Have you ever seen the path of destruction left behind after a tornado has gone through town? That is what I left behind in Dallas 30 years ago when I came to prison. My whole selfish life was a destructive force that harmed others. In prison I was still selfish but it was tempered due to fear of instant consequences by other cons whom I lived around. I tried to live on that thin line of making things go my way, while not pissing anyone off. Although I thought I was unique and better than everyone else, I really didn’t know anything that pertained to life. One thing I do remember was that I didn’t want to be assimilated into the mass of what I was seeing. The crucible that is prison crushed me and it showed me just how empty and void I was of the things that pertain to life. And while there are so many things that I could tell you that shaped me (for the better) these last 30 years in prison, I will share one of them. In cognitive behavioral therapy (CBT), in prison, so much of why I did the things I did, became clear. I greatly enjoyed being able to finally make sense of the thought patterns that kept me in a cycle of destructive behavior. All my life I looked for reasons and I blamed everybody and everything for all my bad decisions. I thought, ‘Hey, I’m just going by the way I feel and it was to be right, because my own feelings would not lie to me, would they?’ Wouldn’t they?

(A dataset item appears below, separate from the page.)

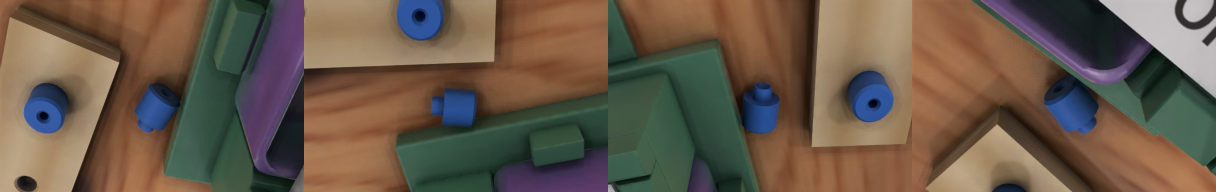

In the world I blamed my abusive step-dad and circumstances for all my problems. Yet when I arrived in prison, I still had the same problems. My step-dad was not there and my circumstances had changed. But don’t worry, I was a pro, I still found someone to blame. CBT teaches that ‘your thoughts cause your feelings’. If that was true and my feelings were what was guiding me into certain behavior, then I needed to examine what I was thinking (those thought patterns) to see if I was thinking lies and thus my feelings would also be a lie. It turned out that my whole life was a lie.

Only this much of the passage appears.